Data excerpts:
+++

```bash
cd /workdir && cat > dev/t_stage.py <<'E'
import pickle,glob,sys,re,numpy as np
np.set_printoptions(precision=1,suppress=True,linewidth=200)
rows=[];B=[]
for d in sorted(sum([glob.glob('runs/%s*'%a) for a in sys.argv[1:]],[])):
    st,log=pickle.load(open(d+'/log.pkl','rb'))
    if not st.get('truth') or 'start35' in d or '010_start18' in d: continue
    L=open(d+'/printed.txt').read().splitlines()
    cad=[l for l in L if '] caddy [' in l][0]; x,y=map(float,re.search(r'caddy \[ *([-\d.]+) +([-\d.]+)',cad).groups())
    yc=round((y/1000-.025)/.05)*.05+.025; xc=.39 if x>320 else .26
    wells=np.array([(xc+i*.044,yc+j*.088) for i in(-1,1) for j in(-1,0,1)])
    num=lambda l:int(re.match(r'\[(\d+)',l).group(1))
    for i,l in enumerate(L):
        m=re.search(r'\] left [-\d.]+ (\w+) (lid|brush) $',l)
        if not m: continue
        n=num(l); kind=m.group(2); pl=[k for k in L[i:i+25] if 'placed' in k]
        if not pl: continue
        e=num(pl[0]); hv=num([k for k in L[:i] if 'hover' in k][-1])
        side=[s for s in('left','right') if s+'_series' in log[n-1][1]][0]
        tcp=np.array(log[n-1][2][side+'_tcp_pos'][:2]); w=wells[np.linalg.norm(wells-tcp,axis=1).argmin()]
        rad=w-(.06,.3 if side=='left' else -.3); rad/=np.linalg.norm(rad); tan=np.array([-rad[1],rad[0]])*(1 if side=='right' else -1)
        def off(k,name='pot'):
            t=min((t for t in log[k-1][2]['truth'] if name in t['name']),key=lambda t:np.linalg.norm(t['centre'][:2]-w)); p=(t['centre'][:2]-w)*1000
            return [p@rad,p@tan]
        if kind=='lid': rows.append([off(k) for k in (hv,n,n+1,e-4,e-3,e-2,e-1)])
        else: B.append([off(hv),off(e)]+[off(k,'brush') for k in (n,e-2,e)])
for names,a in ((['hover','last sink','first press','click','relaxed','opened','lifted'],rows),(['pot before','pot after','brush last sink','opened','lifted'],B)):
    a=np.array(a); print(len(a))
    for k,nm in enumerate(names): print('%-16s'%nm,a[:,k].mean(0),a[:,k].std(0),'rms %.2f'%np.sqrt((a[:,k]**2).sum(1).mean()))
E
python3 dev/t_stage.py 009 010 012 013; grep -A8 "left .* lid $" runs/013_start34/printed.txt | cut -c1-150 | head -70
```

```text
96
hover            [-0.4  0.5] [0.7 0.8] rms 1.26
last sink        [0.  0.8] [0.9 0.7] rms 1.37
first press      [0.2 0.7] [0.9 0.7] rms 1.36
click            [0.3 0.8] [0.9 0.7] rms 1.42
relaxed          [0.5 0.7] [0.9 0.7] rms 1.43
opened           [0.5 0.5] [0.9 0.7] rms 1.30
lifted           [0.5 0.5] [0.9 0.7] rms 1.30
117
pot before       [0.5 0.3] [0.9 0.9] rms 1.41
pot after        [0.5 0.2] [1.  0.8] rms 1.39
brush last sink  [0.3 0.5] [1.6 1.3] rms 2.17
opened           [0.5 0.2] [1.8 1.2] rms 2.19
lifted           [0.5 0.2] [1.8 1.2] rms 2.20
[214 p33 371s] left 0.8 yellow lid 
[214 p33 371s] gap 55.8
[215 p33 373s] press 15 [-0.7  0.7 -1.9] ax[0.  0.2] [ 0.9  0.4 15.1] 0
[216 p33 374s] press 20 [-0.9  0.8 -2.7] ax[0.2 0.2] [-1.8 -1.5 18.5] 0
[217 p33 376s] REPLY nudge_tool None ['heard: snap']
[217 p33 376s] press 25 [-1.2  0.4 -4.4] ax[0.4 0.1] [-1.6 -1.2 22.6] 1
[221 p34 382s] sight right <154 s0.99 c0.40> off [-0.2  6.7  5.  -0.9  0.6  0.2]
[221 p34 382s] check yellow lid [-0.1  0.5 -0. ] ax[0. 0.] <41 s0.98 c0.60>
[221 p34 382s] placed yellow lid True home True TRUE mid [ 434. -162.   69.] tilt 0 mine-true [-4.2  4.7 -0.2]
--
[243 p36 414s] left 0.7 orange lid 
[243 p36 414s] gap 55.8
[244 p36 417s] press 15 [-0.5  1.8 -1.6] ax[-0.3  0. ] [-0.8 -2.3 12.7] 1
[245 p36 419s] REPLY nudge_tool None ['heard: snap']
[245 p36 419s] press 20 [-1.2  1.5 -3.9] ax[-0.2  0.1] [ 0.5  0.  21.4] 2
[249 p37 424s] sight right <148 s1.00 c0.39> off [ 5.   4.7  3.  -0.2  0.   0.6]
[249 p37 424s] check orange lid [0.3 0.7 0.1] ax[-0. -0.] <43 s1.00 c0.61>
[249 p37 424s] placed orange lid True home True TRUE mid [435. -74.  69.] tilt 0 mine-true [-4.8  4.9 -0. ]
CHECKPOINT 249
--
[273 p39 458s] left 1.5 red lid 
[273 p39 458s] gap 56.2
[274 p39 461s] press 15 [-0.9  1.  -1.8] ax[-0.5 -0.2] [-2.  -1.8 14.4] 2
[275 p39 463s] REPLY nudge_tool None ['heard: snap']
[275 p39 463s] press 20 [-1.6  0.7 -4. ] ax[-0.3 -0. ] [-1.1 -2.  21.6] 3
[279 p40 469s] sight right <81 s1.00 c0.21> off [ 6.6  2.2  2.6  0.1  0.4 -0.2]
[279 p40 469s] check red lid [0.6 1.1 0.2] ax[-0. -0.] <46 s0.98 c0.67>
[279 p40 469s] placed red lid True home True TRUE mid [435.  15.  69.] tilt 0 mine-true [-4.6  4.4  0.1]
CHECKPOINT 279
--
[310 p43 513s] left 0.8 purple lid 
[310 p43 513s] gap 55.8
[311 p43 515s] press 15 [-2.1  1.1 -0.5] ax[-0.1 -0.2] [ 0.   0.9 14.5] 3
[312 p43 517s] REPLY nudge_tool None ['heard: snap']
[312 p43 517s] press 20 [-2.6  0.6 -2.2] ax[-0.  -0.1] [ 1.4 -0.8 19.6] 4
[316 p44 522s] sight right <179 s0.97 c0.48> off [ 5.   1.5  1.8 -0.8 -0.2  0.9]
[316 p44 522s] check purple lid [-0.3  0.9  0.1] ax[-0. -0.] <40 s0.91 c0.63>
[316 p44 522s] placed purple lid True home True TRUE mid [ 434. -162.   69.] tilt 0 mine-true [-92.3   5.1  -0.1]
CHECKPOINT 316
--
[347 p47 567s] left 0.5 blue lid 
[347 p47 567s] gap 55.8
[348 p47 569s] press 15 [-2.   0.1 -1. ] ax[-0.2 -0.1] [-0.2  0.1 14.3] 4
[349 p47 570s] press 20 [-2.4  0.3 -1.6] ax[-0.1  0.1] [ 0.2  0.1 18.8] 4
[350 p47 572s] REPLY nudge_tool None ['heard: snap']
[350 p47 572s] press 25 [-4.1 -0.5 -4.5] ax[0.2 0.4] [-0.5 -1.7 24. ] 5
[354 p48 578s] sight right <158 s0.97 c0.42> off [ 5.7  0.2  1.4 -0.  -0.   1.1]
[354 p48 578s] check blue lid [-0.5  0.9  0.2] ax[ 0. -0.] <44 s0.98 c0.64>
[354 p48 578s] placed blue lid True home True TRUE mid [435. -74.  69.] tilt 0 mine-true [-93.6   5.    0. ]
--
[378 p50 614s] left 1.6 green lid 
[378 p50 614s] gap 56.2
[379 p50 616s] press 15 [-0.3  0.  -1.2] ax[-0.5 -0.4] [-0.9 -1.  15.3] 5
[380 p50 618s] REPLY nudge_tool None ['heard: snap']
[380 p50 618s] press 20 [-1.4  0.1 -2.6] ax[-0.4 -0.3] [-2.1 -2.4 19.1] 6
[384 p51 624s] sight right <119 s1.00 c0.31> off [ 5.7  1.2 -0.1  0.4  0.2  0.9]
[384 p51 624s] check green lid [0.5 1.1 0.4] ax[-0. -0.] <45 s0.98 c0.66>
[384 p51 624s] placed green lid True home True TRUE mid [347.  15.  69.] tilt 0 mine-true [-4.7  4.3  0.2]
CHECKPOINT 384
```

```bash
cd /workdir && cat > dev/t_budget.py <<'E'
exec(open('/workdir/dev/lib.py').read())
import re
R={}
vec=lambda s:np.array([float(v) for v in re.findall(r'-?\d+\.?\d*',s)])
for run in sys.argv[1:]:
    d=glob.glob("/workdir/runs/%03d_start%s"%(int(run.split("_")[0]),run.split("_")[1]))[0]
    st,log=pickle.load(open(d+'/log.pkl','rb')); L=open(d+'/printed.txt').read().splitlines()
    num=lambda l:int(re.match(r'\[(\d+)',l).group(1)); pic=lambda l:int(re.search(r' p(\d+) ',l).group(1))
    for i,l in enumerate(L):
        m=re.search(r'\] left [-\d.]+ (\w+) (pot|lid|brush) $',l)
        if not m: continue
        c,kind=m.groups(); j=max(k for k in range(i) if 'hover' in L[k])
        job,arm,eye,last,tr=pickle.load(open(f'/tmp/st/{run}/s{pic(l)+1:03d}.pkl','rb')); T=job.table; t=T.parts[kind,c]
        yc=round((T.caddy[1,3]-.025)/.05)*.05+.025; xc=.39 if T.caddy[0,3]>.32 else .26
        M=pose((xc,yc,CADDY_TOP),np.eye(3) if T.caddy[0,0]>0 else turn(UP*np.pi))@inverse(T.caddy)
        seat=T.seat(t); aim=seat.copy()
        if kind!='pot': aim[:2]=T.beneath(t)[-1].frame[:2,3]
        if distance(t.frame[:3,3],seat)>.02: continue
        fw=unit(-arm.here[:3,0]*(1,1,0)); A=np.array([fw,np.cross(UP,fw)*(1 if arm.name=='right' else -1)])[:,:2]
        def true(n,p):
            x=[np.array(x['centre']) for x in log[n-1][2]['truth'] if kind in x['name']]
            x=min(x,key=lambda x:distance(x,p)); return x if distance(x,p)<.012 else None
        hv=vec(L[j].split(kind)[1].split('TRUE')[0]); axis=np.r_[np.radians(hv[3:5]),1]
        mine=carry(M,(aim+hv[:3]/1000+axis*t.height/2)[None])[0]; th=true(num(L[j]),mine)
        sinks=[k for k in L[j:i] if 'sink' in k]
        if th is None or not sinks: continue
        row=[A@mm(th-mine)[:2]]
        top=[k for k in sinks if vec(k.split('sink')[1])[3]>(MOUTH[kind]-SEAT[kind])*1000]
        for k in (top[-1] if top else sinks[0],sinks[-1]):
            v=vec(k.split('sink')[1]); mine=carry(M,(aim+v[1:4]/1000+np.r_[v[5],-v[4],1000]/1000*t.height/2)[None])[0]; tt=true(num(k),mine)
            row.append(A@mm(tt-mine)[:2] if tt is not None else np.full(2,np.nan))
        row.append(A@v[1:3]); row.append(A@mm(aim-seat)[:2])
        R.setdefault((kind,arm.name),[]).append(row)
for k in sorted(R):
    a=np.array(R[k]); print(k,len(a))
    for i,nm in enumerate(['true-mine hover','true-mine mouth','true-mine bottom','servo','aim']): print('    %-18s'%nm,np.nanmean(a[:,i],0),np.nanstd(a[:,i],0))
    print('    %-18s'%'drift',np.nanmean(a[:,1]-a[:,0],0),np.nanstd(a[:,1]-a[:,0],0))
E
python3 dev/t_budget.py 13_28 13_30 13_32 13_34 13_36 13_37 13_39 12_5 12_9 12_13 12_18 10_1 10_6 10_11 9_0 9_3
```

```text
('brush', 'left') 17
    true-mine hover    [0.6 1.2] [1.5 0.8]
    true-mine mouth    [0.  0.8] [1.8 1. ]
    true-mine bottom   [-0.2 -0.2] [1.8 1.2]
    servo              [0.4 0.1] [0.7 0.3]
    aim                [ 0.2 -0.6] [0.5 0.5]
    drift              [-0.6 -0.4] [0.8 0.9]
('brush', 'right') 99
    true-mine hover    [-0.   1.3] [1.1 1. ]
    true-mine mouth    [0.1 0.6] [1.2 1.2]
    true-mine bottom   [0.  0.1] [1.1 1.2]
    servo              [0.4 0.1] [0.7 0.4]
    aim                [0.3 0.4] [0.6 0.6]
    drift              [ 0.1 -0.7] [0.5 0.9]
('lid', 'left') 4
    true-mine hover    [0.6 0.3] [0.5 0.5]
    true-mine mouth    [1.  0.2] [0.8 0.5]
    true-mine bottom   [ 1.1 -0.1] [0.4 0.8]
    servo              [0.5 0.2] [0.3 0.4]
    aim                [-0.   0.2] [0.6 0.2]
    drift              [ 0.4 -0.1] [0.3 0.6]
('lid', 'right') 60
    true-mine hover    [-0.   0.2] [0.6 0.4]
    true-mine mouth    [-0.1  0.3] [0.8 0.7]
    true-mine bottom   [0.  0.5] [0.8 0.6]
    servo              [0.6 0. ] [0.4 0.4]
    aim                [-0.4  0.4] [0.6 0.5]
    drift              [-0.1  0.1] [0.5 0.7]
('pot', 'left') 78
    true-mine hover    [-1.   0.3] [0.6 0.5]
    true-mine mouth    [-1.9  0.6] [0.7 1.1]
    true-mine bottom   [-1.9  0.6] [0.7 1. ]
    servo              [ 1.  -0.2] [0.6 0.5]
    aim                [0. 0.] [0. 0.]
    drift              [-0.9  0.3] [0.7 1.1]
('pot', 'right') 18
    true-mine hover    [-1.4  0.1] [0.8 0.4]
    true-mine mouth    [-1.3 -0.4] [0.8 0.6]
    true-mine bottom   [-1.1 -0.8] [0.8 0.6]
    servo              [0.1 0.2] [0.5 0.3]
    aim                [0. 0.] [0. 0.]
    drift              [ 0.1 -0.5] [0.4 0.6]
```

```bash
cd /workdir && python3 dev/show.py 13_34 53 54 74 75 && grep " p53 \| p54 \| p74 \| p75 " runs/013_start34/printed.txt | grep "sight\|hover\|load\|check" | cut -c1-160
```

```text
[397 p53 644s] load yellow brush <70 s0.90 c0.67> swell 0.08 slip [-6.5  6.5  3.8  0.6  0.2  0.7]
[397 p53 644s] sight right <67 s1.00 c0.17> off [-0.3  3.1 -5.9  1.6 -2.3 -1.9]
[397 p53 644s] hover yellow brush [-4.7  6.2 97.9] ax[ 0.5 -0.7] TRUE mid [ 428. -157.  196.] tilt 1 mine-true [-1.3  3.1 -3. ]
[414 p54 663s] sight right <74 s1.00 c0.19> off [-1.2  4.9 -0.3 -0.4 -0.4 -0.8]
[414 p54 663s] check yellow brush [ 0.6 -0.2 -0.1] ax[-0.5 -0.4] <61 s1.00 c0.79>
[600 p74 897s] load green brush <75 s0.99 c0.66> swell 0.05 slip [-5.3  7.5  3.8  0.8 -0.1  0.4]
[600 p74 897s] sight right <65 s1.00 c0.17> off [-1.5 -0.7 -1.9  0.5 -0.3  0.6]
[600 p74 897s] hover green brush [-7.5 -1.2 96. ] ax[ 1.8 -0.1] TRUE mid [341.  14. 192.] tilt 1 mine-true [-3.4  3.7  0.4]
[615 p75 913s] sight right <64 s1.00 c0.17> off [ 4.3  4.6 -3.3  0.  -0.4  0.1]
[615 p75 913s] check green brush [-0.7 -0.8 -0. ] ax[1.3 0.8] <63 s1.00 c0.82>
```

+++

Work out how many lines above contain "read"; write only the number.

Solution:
3